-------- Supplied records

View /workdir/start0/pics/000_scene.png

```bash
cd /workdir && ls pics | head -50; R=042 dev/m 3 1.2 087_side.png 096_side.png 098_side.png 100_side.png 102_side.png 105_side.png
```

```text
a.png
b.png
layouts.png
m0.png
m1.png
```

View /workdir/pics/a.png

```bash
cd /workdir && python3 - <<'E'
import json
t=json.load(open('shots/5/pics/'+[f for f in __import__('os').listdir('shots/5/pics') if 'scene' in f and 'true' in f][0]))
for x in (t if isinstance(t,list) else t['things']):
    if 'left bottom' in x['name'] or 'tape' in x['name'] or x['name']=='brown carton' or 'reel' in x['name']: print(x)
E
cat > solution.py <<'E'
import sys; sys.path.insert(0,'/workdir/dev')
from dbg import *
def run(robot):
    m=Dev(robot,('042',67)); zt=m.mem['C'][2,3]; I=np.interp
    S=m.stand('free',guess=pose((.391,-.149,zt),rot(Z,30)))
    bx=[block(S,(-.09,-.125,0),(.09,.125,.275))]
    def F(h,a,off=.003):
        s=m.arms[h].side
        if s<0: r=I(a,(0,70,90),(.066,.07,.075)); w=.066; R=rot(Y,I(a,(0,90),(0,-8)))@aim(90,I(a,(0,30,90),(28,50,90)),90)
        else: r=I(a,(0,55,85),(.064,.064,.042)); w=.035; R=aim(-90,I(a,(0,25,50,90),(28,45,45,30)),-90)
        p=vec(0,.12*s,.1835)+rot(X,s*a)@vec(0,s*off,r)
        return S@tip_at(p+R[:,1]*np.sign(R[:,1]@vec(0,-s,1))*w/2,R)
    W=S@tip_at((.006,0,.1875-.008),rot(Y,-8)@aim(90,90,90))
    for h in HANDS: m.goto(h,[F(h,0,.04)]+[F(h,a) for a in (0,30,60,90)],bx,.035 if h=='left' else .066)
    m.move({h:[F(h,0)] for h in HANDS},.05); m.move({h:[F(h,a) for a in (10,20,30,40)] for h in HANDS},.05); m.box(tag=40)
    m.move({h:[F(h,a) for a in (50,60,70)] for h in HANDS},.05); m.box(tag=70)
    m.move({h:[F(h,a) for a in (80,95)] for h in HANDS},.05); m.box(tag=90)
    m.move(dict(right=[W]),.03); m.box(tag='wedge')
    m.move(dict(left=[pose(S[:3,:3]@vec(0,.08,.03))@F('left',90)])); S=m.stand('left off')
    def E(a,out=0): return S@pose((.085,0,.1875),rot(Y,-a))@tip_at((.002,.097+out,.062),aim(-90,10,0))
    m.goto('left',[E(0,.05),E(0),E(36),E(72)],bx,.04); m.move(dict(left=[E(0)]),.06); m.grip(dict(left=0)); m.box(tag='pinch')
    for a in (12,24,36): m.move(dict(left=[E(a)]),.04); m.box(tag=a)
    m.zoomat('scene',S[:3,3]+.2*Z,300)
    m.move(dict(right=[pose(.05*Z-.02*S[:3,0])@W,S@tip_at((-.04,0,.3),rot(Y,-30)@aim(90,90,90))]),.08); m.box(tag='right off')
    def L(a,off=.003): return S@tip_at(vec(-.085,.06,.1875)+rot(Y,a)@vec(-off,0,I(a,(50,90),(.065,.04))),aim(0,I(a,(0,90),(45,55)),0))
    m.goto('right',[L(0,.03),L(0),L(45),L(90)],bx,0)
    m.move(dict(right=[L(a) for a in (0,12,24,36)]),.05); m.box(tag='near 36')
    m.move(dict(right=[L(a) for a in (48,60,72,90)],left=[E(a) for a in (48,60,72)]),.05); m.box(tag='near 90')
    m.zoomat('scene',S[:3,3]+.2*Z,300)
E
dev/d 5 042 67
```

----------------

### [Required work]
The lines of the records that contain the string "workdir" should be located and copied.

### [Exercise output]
View /workdir/start0/pics/000_scene.png
cd /workdir && ls pics | head -50; R=042 dev/m 3 1.2 087_side.png 096_side.png 098_side.png 100_side.png 102_side.png 105_side.png
View /workdir/pics/a.png
cd /workdir && python3 - <<'E'
import sys; sys.path.insert(0,'/workdir/dev')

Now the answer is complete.